Hande Altaylı’nın Kahperengi adlı romanından uyarlanan Merhamet’in diğer oyuncuları; çocukluğundan beri setlerde olan ama uzun zamandır herhangi bir yapımda seyretmediğim Burçin Terzioğlu, Kurtlar Vadisi’nin Muro’ su olarak tanınan Mustafa Üstündağ, “Hayat Devam Ediyor’ un masum, nazlı Pelin’i Yasemin Allen de gerçekten rollerinin hakkını veriyorlar.
Ama beni çok şaşırtan iki oyuncu oldu. Biri Moskof Recep’i oynayan Turgut Tunçalp; oyunculuğunu ilk defa seyrettiğimi sanırken daha önce Show TV’de yayınlanan Türk’ün Uzayla İmtihanı’nda oynadığını öğrendim. Hangi oyuncu olduğunu bir türlü anlayamadım önce; sonra prensesin “kırık”yardımcılarından biri olduğunu öğrenince çok şaşırdım. Diğeri ise Şadiye’yi oynayan Dilara Aksüyek. Onun da Evlerden Biri’nde oynayan sinir bozucu, giyinmekle ilgili sorunları olan patron kızını oynadığını öğrendiğimde yine çok şaşırdım. Tanınmayacak kadar farklı karakterleri başarıyla canlandırabilmek iyi oyunculuğun en temel özelliklerinden biri bence. Yasemin Allen’in de sadece iki dizide seyretmeme rağmen birbirine zıt iki karakteri başarıyla canlandıran biri olarak ne kadar yetenekli olduğu ortada.

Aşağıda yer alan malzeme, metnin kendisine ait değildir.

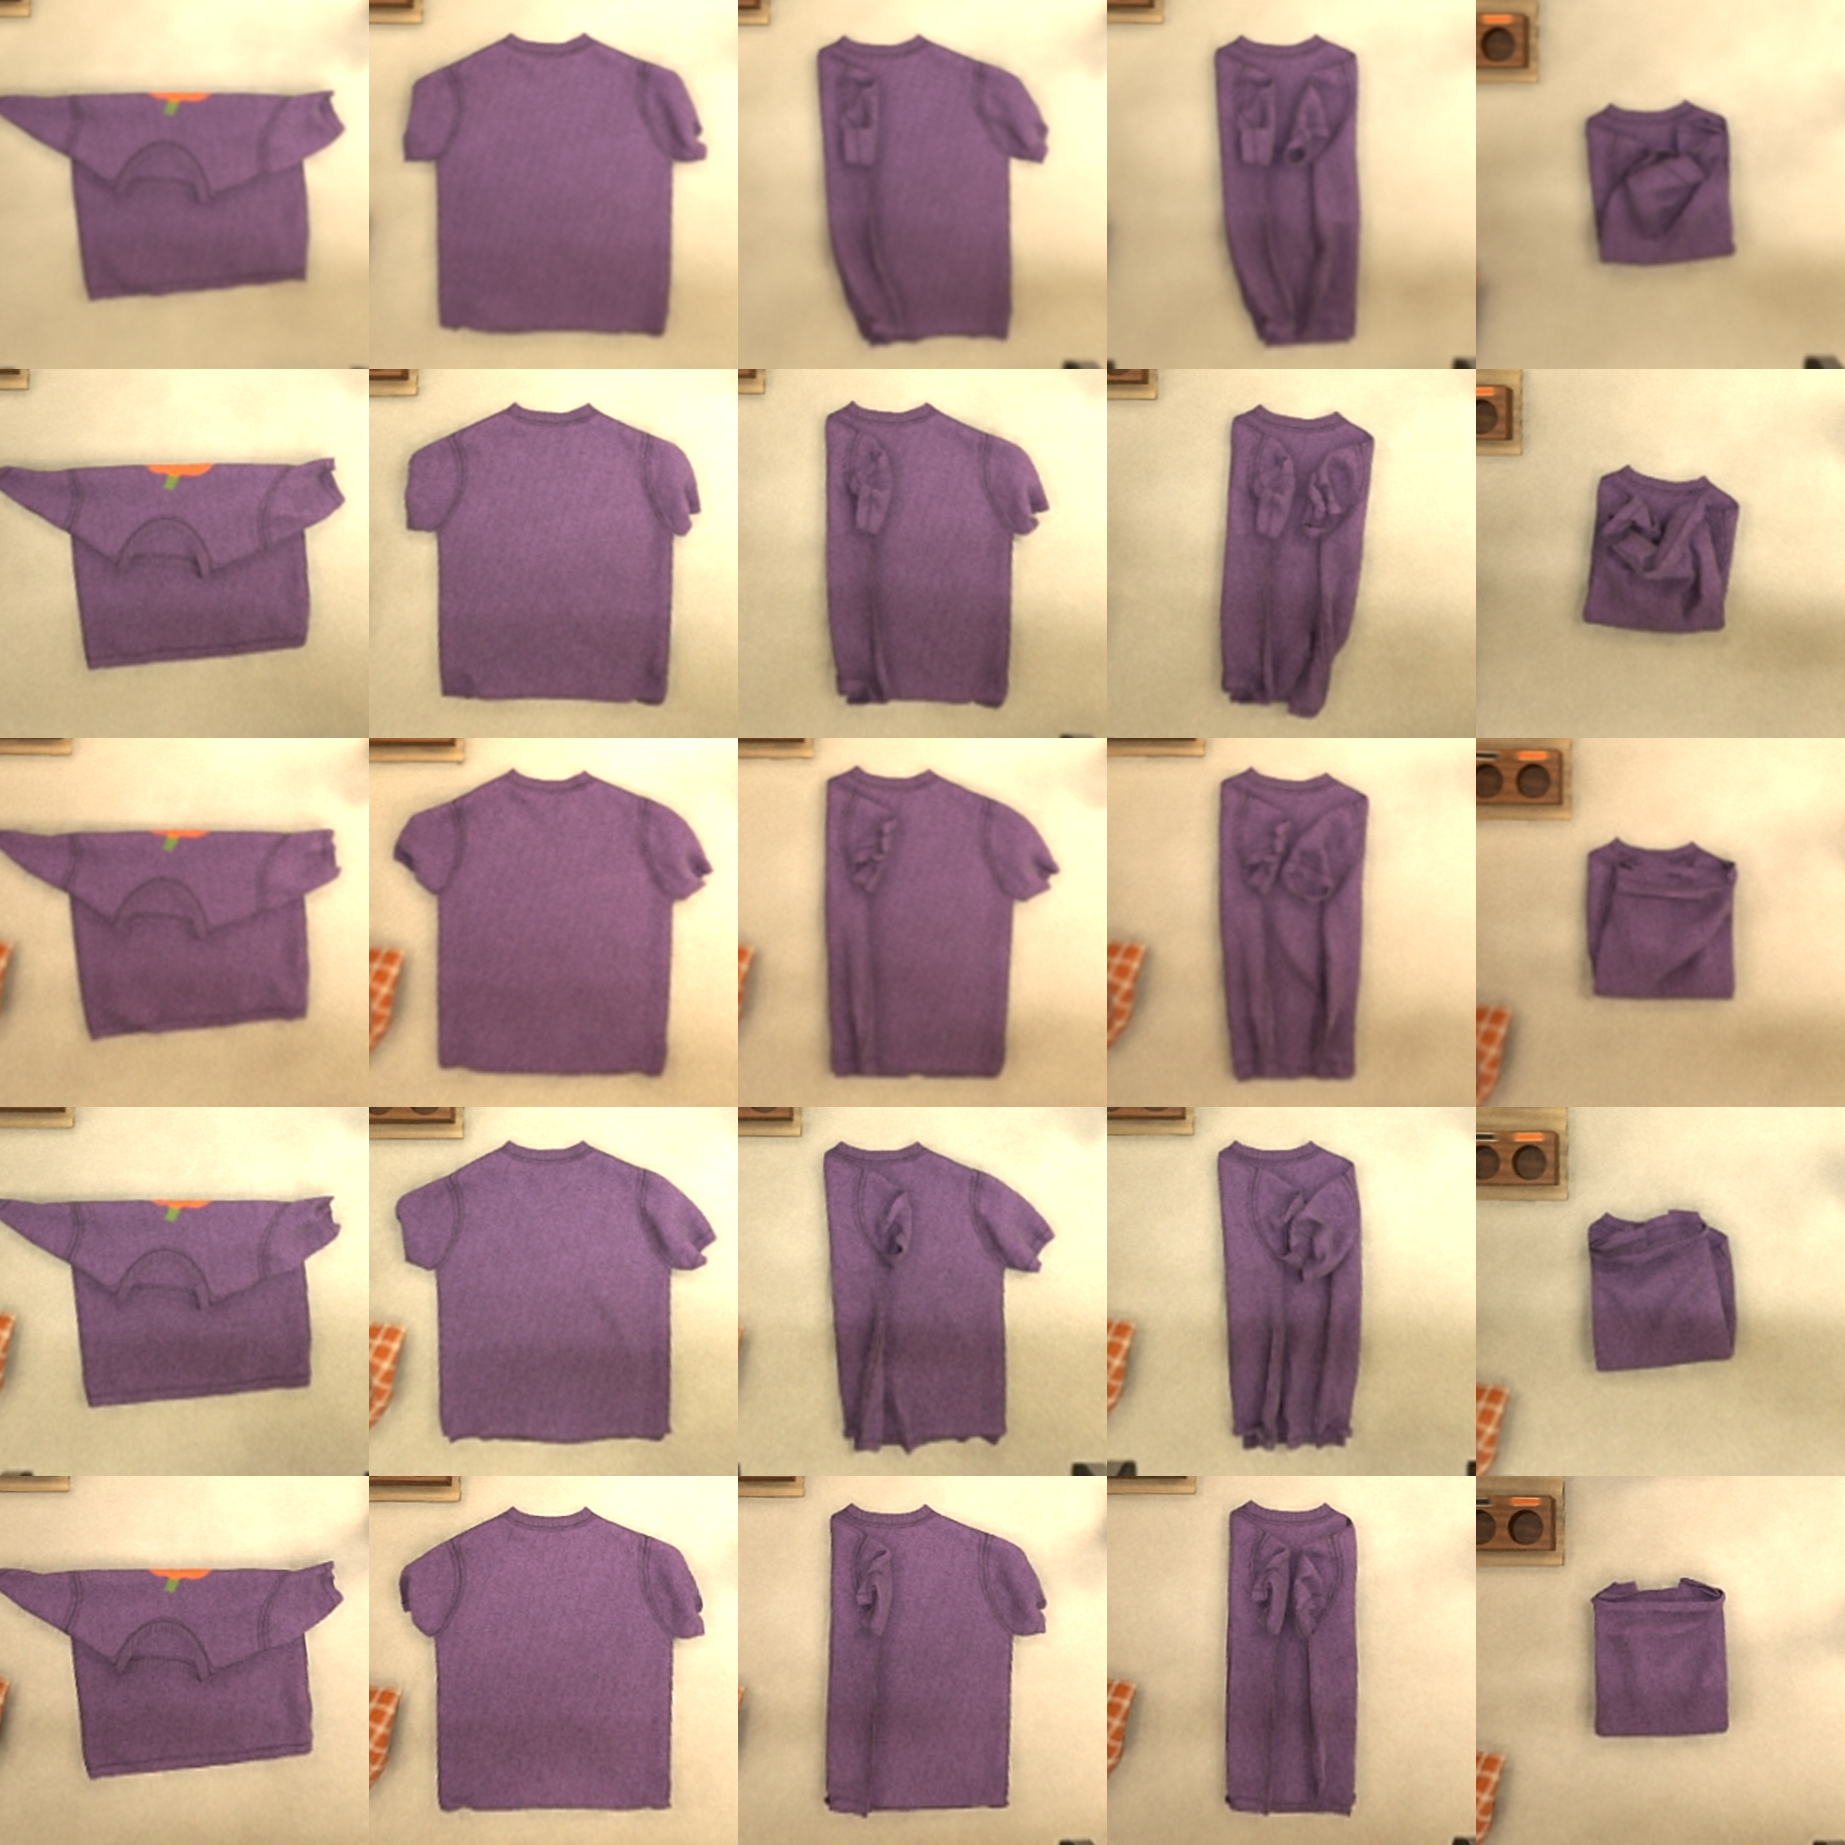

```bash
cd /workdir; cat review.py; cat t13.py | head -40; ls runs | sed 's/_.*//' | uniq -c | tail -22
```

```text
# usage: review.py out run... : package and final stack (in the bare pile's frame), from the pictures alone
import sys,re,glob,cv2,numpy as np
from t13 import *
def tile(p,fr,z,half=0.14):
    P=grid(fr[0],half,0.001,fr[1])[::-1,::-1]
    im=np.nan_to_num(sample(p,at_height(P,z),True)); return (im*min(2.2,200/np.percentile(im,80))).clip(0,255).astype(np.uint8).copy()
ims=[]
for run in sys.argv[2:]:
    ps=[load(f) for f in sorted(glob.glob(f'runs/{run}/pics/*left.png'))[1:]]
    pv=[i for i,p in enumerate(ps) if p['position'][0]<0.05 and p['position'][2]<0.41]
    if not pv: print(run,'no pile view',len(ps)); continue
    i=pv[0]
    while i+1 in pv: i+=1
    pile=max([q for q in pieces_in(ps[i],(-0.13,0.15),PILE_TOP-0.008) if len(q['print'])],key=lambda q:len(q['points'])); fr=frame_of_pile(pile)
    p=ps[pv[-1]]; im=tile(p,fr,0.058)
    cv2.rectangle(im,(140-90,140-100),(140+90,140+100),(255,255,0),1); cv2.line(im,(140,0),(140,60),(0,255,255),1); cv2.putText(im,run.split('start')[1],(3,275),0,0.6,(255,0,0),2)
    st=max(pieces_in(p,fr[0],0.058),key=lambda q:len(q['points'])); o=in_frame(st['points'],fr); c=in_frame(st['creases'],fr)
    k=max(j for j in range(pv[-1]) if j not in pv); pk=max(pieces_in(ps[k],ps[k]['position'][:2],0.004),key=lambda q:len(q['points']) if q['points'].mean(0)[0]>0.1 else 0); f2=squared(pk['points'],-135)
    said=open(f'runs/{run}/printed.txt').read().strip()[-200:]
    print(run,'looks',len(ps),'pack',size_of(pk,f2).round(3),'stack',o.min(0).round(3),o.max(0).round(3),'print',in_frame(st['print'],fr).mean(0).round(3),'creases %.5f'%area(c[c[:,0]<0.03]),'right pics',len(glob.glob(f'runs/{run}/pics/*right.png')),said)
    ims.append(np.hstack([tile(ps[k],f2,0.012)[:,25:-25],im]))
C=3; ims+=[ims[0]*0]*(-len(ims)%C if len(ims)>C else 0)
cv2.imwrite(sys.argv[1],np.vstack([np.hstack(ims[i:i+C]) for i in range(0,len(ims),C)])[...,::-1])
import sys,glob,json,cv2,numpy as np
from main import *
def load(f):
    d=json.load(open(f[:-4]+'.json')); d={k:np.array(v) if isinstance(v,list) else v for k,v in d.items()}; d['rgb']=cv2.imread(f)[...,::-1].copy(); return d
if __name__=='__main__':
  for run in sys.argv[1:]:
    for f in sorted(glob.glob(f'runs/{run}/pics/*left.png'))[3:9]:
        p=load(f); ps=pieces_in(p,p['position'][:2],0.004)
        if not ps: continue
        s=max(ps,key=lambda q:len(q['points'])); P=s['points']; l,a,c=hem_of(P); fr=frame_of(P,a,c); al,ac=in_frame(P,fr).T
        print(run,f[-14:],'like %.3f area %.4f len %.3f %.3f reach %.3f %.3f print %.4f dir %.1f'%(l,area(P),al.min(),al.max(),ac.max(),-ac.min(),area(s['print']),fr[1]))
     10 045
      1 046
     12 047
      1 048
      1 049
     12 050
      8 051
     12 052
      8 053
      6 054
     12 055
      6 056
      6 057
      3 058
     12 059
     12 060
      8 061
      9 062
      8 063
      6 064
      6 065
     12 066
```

Dizide bana en olmamış hissini veren oyuncu, Fırat’ı oynayan İbrahim Çelikkol. Oyunculuğuna ve yakışıklılığına tabiiki diyecek bir şey yok ama geçen sezon Star TV ‘de yayınlanan “İffet” de tecavüzcü çoşkunvari bir rolde oynayan oyuncunun şimdi romantik aşık olarak inandırıcılığı zayıf kalıyor. Bir de sosyal medyada sürekli yazılan “Engin Akyürek” ismi var ki bu da insanların kafasını karıştırıyor ve bence de Fırat rolüne daha uygun bir isim.
Son olarak merhamet in müziğinden de bahsetmemek olmaz diye düşünüyorum. Tabiki iyi bir senaryo ve oyuncu kadrosu olmadan ne müziğin ne de o, onla yattı; bu, bunu öptü haberlerinin dizinin izlenmesine kesinlikle bir etkisi yok. Merhamet’te senaryo ve oyuncu kısmı tamam olduğuna göre müziğine de bakabiliriz. Ferhat Livaneli ve Alp Erkin Çakmak ‘a ait olam müzikler gerçekten çok güzel. Özellikle jenerik müziği çok etkileyici. Bu sadece benim görüşüm değil Twitter’dan da takip ettiğim kadarıyla Merhamet’in müzikleri herkes tarafından çok beğeniliyor. Müzikler güzel olunca 2-3 dakikalık kısa bir klip her bölümde bulunsa ne iyi olurdu diye düşünüyorum ister istemez.
Yönetmenliğini M. Çağatay Tosun’un, yapımcılığını Gül Oğuz ‘un yaptığı Merhamet’in çarşamba akşamları 20:00 de Kanal D’de yayınlandığını da yine hatırlatmış olayım.